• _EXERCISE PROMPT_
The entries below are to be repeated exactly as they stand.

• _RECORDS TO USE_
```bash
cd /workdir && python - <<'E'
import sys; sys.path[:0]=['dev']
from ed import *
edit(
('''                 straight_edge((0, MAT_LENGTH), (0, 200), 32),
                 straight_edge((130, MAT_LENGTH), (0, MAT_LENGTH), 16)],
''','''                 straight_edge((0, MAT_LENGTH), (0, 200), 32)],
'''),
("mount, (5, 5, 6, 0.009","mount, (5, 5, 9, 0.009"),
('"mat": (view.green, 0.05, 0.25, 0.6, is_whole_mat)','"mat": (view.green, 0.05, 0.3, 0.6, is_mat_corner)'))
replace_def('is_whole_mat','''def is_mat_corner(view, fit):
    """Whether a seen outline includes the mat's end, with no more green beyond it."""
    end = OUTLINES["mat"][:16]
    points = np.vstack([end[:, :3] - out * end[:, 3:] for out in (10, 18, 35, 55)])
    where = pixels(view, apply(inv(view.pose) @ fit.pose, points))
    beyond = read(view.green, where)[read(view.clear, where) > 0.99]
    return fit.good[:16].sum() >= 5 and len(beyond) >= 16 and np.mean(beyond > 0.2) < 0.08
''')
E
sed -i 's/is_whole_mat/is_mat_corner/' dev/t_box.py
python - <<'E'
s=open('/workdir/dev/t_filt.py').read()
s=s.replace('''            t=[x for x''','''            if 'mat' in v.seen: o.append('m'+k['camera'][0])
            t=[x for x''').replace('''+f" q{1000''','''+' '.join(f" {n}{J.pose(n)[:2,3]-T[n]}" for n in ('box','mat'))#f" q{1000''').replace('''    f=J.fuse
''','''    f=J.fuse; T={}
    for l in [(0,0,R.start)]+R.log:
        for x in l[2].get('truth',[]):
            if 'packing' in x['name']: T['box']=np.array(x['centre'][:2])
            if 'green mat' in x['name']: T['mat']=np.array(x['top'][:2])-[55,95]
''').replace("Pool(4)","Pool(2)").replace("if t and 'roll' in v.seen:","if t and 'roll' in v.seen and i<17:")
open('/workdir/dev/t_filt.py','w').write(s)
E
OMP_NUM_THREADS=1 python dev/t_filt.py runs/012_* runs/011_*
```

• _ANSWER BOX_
```bash
cd /workdir && python - <<'E'
import sys; sys.path[:0]=['dev']
from ed import *
edit(
('''                 straight_edge((0, MAT_LENGTH), (0, 200), 32),
                 straight_edge((130, MAT_LENGTH), (0, MAT_LENGTH), 16)],
''','''                 straight_edge((0, MAT_LENGTH), (0, 200), 32)],
'''),
("mount, (5, 5, 6, 0.009","mount, (5, 5, 9, 0.009"),
('"mat": (view.green, 0.05, 0.25, 0.6, is_whole_mat)','"mat": (view.green, 0.05, 0.3, 0.6, is_mat_corner)'))
replace_def('is_whole_mat','''def is_mat_corner(view, fit):
    """Whether a seen outline includes the mat's end, with no more green beyond it."""
    end = OUTLINES["mat"][:16]
    points = np.vstack([end[:, :3] - out * end[:, 3:] for out in (10, 18, 35, 55)])
    where = pixels(view, apply(inv(view.pose) @ fit.pose, points))
    beyond = read(view.green, where)[read(view.clear, where) > 0.99]
    return fit.good[:16].sum() >= 5 and len(beyond) >= 16 and np.mean(beyond > 0.2) < 0.08
''')
E
sed -i 's/is_whole_mat/is_mat_corner/' dev/t_box.py
python - <<'E'
s=open('/workdir/dev/t_filt.py').read()
s=s.replace('''            t=[x for x''','''            if 'mat' in v.seen: o.append('m'+k['camera'][0])
            t=[x for x''').replace('''+f" q{1000''','''+' '.join(f" {n}{J.pose(n)[:2,3]-T[n]}" for n in ('box','mat'))#f" q{1000''').replace('''    f=J.fuse
''','''    f=J.fuse; T={}
    for l in [(0,0,R.start)]+R.log:
        for x in l[2].get('truth',[]):
            if 'packing' in x['name']: T['box']=np.array(x['centre'][:2])
            if 'green mat' in x['name']: T['mat']=np.array(x['top'][:2])-[55,95]
''').replace("Pool(4)","Pool(2)").replace("if t and 'roll' in v.seen:","if t and 'roll' in v.seen and i<17:")
open('/workdir/dev/t_filt.py','w').write(s)
E
OMP_NUM_THREADS=1 python dev/t_filt.py runs/012_* runs/011_*
```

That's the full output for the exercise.